Psamtik remained an ally of the crumbling Assyrian Empire, sending Egyptian troops to the Levant to fight against the numerous peoples - Medes from Northwestern Iran, Scythians from the Steppe, Babylonians and Chaldeans from Mesopotamia - who successively attacked their territory, and he died in 610 BCE, having established the 26th dynasty as rulers of Upper and Lower Egypt.
Like most Egyptian pharaohs, we don't know much about Psamtik's personality. However, there are hints that he had a reputation for scientific curiosity. Herodotus also tells us another anecdote about him and his scientific interests (this time he heard it from a scribe a the temple of Neith in Psamtik's home city of Sais). This time, the Pharaoh had an exceptionally long rope made, thousands of fathoms long, and attempted to measure the depth of the source of the Nile, at a point where he said it rose between two mountains, called Crophi and Mophi, near Aswan, with one half flowing North from there to Egypt and the other flowing South, further into Africa. The scribe told Herodotus that the currents were too strong for the rope to reach the bottom. This isn't anywhere near the actual source of the Nile, but in fairness, Herodotus said "To me however this man seemed not to be speaking seriously when he said that he had certain knowledge of it", and went to investigate the area himself, finding the first cataract of the Nile as you would expect, and describing how difficult it is to navigate the shallow waters and strong and unpredictable currents here.
This is bringing is in the direction of a question that came up earlier - whether the story of Psamtik's experiment was a Greek story or an Egyptian story. Herodotus says he heard it from the Egyptian priests of Ptah in Memphis, but also suggests another version of the story already existed as a Greek story, so the situation in that regard is complicated. What I think is a strong argument in favour of the Greek origin of the story, though, is its position in the history of scientific experimentation.
As you're likely aware, Ancient Egyptian civilisation was in many ways exceptionally technologically and intellectually sophisticated for their time. They had a remarkably sophisticated understanding of chemical processes - they developed new dyes and pigments from natural materials, they produced perfumes, they produced the oldest known glass objects from any civilisation in history. They had an in-depth understanding of astronomy for the time, enabling them to track the seasons from the positions of the stars, and align structures - most famously the pyramids, with celestial phenomena. In medicine, they demonstrated impressively detailed knowledge of anatomy (the amount of time they spent cutting up bodies and pulling the organs out to mummify them was no doubt helpful here). We have a few texts describing techniques for performing minor surgery, as well as a range of pharmaceuticals, a lot of which would actually have worked at least a bit.
As far as I can tell, though, there's not really any evidence that they designed experiments, in the strict sense. To get to their sophisticated medical, chemical and technological knowledge, they must have made and recorded observations, but there's nothing to suggest that these advancements were made by deliberately designing experiments, with dependent variables, independent variables, controls, and hypotheses. They could just as well have been the product of many generations of repeated trial and error.
Greek writers, though, tell us other instances of things that look a lot like experiments or thought experiments from the time of Herodotus and earlier - and remember Herodotus is early on the timescale of classical Greek scholarship, writing decades before Plato and about a century before Aristotle.
What Psamtik does is different from these other early examples of "experiments", and from other cases of empirically-derived knowledge that were already commonplace in Egypt and Mesopotamia and presumably basically everywhere since some early hominid worked out the best way of making flint spearheads by trial and error, in ways that seem oddly modern:
- The experiment is testing a hypothesis - that the Egyptians are the oldest people in the world. Psamtik was not simply measuring something, like he did when he measured the depth of the first cataract of the Nile.

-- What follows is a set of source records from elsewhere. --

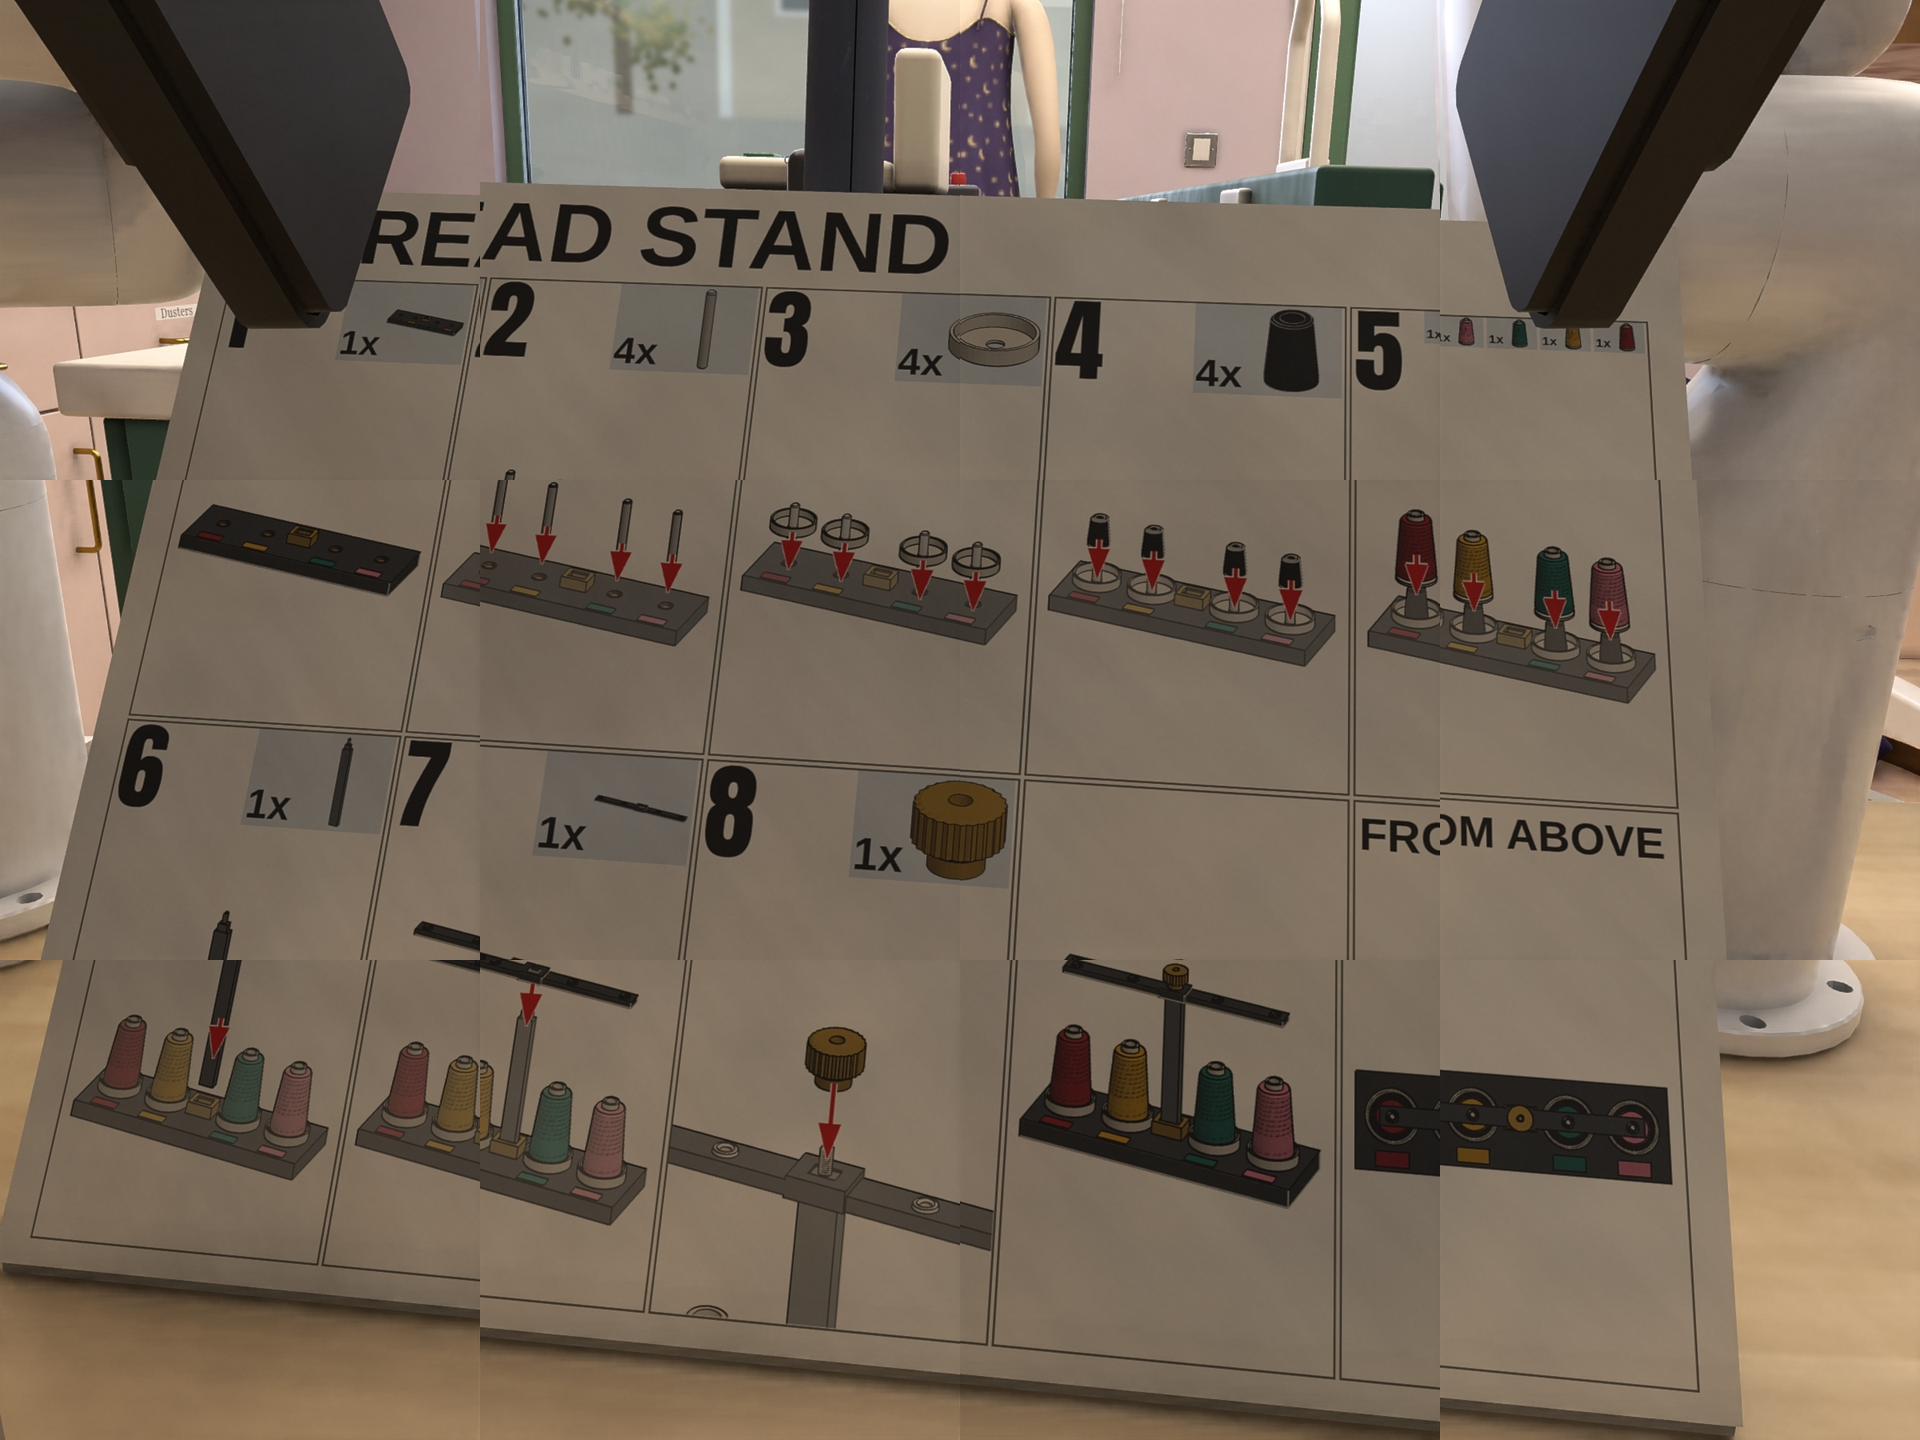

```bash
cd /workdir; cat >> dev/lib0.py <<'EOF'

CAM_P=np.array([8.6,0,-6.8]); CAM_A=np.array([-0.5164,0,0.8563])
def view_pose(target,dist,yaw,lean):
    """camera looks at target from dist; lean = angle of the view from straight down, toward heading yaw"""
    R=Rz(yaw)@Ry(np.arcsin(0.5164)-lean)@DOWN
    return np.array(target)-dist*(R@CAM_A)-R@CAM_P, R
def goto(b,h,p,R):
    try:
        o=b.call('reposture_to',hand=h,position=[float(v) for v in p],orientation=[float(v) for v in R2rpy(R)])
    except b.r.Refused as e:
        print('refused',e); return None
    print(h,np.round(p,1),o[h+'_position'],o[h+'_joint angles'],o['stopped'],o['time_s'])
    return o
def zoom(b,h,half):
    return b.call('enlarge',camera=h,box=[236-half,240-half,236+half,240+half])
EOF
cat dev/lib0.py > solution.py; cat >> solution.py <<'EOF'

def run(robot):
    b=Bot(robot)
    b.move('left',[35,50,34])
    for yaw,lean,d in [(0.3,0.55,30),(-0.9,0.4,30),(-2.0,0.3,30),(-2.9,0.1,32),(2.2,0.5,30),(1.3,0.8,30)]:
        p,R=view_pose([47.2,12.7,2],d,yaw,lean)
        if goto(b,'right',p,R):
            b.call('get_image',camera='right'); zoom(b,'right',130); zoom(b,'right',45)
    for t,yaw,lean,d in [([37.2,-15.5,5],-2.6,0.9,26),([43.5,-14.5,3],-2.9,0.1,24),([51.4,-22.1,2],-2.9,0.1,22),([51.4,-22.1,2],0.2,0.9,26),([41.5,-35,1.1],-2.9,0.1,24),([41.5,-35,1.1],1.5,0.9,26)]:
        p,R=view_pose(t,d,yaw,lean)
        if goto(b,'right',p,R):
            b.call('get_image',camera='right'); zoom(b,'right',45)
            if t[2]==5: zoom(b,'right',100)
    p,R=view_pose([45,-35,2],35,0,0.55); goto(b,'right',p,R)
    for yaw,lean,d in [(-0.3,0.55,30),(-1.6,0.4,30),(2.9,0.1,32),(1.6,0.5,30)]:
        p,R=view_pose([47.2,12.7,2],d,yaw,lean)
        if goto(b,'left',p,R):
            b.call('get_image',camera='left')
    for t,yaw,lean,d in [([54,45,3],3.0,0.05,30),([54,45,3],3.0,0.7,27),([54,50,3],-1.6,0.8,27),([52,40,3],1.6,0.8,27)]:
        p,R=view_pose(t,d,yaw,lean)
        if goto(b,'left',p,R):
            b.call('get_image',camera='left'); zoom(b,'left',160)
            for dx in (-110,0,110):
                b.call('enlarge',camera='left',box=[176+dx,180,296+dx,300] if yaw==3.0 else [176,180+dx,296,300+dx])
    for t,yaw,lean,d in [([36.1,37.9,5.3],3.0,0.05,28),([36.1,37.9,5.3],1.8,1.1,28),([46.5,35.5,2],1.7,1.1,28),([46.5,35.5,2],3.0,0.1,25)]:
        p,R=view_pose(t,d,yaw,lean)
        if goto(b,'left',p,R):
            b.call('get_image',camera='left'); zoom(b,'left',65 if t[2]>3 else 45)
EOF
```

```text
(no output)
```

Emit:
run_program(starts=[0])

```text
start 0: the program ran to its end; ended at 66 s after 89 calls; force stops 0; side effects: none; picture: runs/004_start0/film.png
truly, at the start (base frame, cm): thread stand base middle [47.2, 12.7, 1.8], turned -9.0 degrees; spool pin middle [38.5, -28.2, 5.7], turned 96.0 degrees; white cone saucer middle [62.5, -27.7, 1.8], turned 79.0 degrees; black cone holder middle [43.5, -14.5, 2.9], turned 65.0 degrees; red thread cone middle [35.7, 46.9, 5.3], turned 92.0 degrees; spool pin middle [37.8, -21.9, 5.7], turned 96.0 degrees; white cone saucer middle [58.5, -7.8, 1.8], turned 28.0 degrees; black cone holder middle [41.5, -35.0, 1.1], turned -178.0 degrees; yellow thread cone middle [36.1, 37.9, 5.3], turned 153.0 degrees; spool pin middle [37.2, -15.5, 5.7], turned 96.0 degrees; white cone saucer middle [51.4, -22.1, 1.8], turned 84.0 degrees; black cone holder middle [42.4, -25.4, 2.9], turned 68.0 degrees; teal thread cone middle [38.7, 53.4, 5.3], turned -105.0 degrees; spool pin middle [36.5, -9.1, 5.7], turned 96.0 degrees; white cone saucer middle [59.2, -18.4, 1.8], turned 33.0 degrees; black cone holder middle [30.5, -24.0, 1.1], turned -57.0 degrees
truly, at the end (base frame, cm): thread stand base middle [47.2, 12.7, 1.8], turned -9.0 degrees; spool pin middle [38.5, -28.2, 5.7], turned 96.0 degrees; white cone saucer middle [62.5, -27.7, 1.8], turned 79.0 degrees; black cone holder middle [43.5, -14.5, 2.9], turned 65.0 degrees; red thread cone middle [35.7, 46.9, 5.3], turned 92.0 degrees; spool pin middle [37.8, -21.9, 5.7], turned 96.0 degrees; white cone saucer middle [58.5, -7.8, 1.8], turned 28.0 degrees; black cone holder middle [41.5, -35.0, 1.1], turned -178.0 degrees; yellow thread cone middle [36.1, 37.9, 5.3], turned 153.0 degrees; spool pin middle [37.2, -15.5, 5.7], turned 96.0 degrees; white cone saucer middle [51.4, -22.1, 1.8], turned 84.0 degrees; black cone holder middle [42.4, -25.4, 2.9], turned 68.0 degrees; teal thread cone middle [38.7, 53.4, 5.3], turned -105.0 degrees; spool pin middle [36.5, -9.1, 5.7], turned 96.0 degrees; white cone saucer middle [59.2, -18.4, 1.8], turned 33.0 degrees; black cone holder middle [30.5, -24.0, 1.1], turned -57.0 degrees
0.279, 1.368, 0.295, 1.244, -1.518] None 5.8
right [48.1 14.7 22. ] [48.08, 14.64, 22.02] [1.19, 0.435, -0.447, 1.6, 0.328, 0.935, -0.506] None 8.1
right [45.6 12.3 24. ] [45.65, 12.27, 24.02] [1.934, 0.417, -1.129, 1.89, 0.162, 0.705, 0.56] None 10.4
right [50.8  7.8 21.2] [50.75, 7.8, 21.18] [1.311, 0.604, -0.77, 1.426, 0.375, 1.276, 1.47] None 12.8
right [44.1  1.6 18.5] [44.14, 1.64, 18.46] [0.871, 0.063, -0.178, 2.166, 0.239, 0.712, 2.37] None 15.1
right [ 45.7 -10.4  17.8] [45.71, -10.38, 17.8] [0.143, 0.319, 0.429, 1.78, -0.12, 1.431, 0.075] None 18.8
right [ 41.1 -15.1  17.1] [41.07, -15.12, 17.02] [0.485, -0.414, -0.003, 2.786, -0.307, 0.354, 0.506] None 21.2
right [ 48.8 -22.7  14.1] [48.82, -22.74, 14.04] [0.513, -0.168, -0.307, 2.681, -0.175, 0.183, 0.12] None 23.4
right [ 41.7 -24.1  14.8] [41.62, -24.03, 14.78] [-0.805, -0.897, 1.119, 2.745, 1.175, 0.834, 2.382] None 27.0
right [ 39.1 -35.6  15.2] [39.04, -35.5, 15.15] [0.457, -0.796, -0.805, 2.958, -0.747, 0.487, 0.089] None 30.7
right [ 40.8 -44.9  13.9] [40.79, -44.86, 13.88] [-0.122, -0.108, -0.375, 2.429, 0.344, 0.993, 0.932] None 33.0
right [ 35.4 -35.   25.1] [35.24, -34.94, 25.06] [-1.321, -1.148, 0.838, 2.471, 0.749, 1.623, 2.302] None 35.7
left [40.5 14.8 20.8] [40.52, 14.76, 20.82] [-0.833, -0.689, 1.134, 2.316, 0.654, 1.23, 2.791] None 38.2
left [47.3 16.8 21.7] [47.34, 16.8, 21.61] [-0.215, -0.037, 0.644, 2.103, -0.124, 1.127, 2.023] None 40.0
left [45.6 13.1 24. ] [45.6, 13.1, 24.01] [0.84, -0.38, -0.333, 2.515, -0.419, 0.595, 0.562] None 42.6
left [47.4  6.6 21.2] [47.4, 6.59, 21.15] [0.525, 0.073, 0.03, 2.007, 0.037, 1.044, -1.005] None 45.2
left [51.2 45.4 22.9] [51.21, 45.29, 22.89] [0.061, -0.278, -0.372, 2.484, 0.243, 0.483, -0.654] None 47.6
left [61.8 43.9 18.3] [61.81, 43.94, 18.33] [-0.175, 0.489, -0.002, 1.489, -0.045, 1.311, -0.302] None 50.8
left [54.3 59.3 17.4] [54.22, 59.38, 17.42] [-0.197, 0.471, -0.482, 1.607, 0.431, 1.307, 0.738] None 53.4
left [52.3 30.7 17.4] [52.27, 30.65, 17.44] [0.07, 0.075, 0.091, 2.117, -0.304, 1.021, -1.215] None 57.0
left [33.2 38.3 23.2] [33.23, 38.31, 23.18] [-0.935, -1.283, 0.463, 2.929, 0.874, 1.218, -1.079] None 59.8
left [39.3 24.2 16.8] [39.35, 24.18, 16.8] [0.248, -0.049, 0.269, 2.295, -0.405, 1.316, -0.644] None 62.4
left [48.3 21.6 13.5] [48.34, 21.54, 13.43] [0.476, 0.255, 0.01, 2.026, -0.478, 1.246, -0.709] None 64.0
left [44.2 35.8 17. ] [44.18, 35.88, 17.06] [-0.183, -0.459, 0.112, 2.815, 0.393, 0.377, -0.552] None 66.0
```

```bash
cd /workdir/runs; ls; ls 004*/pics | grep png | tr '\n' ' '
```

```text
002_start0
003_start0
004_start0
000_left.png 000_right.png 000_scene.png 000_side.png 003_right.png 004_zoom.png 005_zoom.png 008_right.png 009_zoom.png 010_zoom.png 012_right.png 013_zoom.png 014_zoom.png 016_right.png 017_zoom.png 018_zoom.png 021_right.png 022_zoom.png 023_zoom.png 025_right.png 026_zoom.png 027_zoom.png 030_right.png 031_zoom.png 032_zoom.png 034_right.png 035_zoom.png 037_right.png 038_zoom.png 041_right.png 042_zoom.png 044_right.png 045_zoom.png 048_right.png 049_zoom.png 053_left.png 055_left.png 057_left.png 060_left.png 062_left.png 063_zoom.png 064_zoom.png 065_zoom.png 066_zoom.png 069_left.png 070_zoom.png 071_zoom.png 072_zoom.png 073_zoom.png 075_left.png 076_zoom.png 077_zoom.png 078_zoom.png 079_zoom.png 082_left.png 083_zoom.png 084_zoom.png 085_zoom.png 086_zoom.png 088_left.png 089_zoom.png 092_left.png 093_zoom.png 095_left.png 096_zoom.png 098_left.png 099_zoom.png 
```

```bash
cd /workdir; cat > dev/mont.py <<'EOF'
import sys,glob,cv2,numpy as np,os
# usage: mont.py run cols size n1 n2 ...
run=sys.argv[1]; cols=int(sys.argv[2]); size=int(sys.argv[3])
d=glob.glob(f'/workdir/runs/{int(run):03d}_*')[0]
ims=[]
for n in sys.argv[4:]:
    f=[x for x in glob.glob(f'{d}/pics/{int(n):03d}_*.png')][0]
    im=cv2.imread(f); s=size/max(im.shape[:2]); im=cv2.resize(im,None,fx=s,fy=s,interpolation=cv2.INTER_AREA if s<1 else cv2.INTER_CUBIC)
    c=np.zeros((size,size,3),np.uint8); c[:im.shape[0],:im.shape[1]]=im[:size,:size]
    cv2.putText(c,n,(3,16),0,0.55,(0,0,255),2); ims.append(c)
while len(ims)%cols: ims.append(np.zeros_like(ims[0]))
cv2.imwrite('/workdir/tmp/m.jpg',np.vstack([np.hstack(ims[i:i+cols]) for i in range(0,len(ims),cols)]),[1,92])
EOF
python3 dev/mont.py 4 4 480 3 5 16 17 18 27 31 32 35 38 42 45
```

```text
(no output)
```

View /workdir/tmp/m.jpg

- The result of the experiment is not known beforehand. Psamtik was not simply demonstrating a phenomenon that he had already observed, like Anaxagoras playing with his clepsydra. Something comparable to that would have been if it was already well-known that children who have not been exposed to language speak Phrygian, and Psamtik was showing someone this in order to reinforce his point that the Phrygians are the oldest nation. But this isn't the case. Psamtik didn't know beforehand whether the experiment would prove or disprove the hypothesis.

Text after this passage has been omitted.